Isolated Gate Drive System
Disclosed is a method and system whereby a transistor may be driven by an isolated source without the use of conventional technology such as reverse junction isolation, transformers, or opto-isolators. This system differs in that energy to drive the gate is supplied by a low power, high frequency oscillator. This energy passes through adjacent layers on a printed wiring board to provide gate drive, while maintaining high voltage isolation. Such a system is typically employed in full bridge switching converters and also in motor drive applications where a
H-Bridge is used.
In a full bridge configuration or three phase H-Bridge in a motor drive application, transistors are often arranged in a "stacked" configuration. This means that the same ground referenced controls that drive the bottom devices will not work for the top devices.
A transistor gate drive system composed of three components is presented. The three components are:
2.) Isolating medium and plates
3.) Demodulator Together these items form a method and system for transferring energy through a medium such as a printed wiring board with only minor loss of energy and radiated emissions for the sole purpose of driving a transistor in a bridge configuration where any one of the above mentioned current state of the art have been employed in the past.
MODULATOR: The first item in this system is the modulator. The purpose of the modulator is to modulate the gate drive "CONTROL" signal to a high frequency carrier so that it may be transmitted through a UL recognized insulating medium. This
modulator will consist of an oscillator of some type. For simplicity, the modulator shown here is a simple one transistor parallel resonant tank oscillator. This circuit is capable of producing one Watt of RF power at frequencies of up to 100MHz. This could be improved with a better transistor, but the two-cent 2N2222 was chosen due to its high availability.

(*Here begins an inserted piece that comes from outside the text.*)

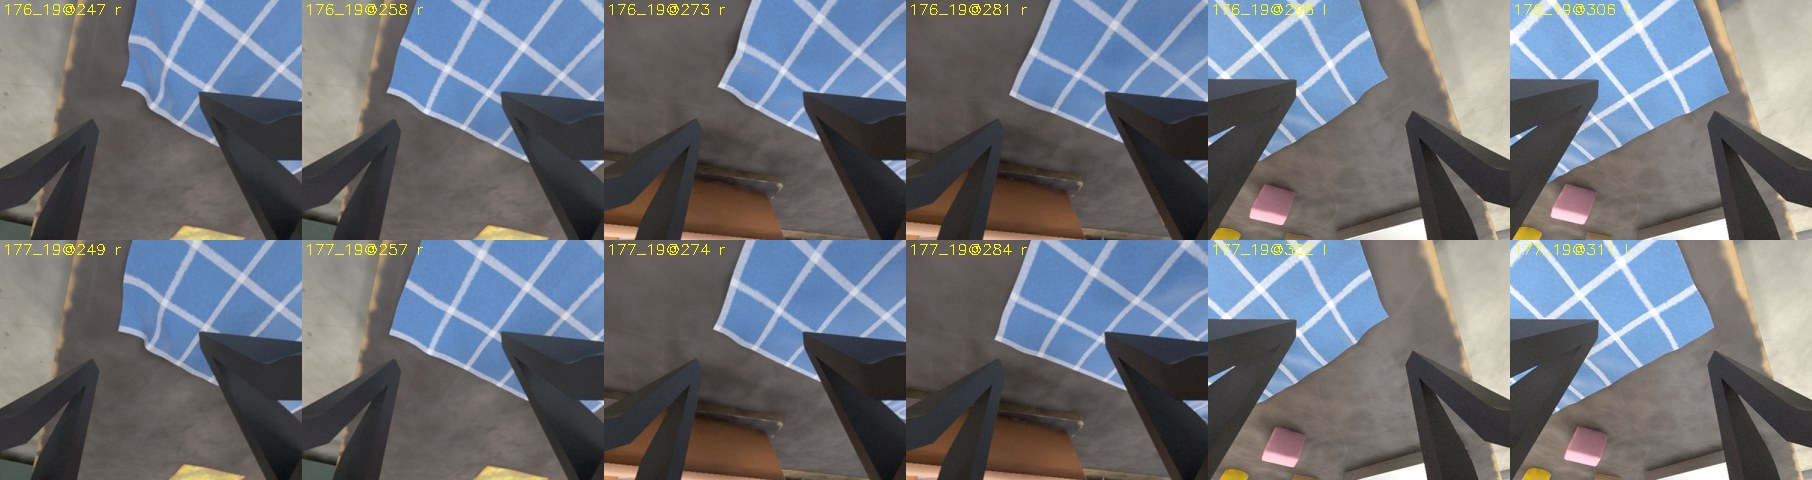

Figure 2. Basic implementation.
In the above circuit, the control input directly alters the quiescent bias point of the circuit which affects output amplitude and to a greater extent, frequency. FYI this circuit is tuned to oscillate at approximately 100MHz for simple round numbers. It costs less than $0.25 to implement. What is important to notice here is that the amount of power and therefore Gate amplitude can be changed in a continuously variable fashion
while maintaining high voltage isolation.
INSULATING MEDIUM AND PLATES: The printed wiring board is used in this application to form a series of plates on adjacent layers, through which energy will pass when one plate is energized by the modulator and there as a RF return path present.
Figure 3. Printed wiring board pattern for
Red areas indicate bottom sid...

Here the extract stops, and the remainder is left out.